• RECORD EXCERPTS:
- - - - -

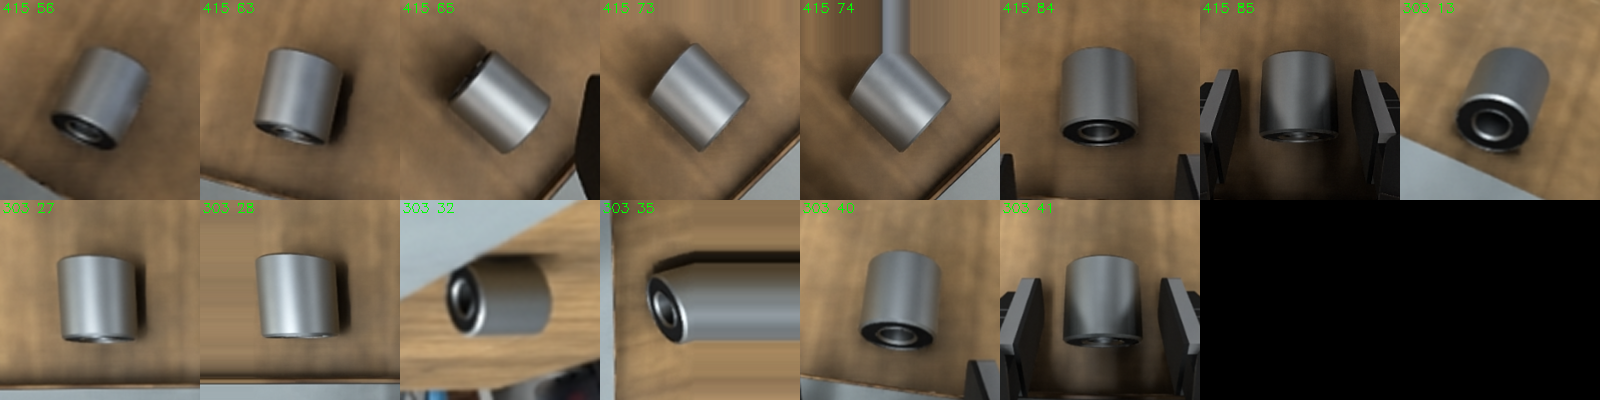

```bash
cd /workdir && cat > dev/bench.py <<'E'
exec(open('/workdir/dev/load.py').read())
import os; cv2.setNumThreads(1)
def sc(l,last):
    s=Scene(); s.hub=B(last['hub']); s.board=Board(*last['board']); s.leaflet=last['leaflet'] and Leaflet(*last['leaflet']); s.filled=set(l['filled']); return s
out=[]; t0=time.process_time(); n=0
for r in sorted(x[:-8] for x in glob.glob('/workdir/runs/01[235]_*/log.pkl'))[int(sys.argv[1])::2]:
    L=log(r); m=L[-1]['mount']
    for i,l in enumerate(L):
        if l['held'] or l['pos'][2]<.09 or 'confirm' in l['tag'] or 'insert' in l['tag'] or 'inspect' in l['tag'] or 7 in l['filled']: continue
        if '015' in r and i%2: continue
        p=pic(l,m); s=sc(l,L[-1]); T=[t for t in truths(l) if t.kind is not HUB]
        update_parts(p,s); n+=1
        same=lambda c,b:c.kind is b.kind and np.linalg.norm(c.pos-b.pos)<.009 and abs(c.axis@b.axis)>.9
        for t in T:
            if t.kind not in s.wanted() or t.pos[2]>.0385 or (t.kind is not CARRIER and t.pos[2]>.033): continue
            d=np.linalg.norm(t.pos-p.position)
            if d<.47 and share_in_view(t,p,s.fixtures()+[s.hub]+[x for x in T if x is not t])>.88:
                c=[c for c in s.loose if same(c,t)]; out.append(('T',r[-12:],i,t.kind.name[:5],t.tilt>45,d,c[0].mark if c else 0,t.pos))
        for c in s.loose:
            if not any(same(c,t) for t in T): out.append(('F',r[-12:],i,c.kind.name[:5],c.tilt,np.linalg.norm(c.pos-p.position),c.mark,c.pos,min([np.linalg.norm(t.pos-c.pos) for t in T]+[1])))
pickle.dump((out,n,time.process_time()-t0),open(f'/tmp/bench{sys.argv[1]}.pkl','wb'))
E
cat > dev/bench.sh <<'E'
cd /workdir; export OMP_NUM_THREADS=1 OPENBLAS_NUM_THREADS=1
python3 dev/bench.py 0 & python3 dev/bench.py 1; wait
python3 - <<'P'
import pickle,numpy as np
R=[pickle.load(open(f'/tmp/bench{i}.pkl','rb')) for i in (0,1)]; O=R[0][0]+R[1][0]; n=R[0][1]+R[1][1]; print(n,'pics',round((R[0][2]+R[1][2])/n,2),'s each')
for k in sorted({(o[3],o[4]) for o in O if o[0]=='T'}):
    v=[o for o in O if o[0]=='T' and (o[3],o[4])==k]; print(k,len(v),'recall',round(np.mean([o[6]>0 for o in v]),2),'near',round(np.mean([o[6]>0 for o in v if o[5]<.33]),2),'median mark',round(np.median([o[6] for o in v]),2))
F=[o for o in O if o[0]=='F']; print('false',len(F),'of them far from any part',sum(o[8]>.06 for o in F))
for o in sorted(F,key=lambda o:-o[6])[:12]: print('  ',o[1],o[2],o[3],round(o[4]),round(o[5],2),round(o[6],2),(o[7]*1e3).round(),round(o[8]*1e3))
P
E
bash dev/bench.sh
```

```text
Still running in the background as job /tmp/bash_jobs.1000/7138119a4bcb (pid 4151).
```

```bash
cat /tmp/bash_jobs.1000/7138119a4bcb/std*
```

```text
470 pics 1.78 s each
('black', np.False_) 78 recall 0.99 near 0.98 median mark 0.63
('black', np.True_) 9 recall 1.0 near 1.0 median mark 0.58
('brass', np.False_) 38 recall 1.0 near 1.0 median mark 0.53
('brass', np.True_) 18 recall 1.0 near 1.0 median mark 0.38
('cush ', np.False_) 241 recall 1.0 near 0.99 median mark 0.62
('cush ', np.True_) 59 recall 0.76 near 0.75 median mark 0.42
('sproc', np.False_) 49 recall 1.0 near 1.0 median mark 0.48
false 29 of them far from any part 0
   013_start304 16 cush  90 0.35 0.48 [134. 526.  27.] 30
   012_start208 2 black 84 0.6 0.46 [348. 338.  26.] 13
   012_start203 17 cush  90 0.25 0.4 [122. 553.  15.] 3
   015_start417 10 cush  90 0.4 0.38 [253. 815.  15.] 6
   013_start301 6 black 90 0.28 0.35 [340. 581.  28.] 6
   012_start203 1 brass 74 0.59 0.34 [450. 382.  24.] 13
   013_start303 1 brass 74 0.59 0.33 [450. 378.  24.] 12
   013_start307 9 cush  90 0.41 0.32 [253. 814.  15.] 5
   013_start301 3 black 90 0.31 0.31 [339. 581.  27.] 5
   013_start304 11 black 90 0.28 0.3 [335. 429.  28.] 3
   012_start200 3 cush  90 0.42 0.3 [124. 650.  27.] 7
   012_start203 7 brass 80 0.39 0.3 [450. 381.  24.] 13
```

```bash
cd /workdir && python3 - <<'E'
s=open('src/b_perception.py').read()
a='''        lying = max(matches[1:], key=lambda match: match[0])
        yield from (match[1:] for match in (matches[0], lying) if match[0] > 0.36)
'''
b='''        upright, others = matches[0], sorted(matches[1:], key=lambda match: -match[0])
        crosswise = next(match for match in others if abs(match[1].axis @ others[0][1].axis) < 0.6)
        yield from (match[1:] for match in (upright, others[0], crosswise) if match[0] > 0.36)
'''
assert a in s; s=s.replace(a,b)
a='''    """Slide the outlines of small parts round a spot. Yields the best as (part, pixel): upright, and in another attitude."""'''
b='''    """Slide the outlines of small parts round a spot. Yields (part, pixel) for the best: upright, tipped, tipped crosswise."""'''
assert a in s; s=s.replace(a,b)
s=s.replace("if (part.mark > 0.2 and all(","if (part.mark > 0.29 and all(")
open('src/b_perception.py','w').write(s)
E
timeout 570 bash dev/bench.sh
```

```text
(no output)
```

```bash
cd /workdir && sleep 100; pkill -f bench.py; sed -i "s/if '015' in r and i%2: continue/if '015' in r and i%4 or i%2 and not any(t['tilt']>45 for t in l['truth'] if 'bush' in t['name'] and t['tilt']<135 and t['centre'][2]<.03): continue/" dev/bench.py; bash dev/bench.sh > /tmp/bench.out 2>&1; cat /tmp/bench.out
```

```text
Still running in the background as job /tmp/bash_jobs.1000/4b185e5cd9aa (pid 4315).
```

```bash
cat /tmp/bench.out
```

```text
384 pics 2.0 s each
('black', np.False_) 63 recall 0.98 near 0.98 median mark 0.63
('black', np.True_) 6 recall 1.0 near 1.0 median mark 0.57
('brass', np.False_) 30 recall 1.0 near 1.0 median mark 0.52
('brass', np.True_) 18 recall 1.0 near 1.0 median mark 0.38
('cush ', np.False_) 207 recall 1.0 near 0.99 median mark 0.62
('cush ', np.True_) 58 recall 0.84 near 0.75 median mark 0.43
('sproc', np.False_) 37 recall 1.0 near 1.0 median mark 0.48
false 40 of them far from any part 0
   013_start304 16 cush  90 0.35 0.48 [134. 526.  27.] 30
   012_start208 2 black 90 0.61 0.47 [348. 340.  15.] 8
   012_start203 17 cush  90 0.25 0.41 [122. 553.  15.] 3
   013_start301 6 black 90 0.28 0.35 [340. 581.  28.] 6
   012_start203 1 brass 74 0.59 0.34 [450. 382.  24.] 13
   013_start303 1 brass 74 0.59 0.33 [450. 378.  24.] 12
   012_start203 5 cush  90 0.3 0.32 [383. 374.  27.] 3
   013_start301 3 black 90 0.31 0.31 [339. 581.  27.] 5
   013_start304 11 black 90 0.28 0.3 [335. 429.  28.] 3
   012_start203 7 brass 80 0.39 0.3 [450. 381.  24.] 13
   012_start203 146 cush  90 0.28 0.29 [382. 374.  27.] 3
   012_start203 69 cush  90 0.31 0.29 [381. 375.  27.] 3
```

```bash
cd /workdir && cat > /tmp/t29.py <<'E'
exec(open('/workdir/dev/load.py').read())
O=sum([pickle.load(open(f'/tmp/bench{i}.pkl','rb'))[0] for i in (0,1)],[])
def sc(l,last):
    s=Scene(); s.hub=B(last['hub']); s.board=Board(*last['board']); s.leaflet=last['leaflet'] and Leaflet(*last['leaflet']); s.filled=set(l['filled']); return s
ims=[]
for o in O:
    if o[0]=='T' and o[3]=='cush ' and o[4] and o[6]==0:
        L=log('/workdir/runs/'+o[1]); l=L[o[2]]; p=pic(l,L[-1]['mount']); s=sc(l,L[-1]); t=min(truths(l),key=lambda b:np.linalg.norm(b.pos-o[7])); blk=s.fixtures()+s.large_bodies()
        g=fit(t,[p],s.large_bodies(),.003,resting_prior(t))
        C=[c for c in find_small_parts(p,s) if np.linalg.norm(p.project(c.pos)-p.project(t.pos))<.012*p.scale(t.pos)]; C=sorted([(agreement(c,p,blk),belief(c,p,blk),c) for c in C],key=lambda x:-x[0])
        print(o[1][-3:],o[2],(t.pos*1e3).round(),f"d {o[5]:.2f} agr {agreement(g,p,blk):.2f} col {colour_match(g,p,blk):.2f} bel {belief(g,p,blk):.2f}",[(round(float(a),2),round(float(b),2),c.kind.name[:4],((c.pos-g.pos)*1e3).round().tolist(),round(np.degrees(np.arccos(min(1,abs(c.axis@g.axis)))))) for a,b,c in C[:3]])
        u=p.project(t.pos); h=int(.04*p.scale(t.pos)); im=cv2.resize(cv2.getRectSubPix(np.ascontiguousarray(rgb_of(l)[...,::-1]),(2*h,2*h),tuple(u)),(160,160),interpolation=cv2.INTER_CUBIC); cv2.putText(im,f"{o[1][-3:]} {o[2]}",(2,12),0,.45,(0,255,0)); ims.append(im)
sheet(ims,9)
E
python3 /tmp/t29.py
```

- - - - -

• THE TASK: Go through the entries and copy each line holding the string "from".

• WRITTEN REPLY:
F=[o for o in O if o[0]=='F']; print('false',len(F),'of them far from any part',sum(o[8]>.06 for o in F))
false 29 of them far from any part 0
        yield from (match[1:] for match in (matches[0], lying) if match[0] > 0.36)
        yield from (match[1:] for match in (upright, others[0], crosswise) if match[0] > 0.36)
false 40 of them far from any part 0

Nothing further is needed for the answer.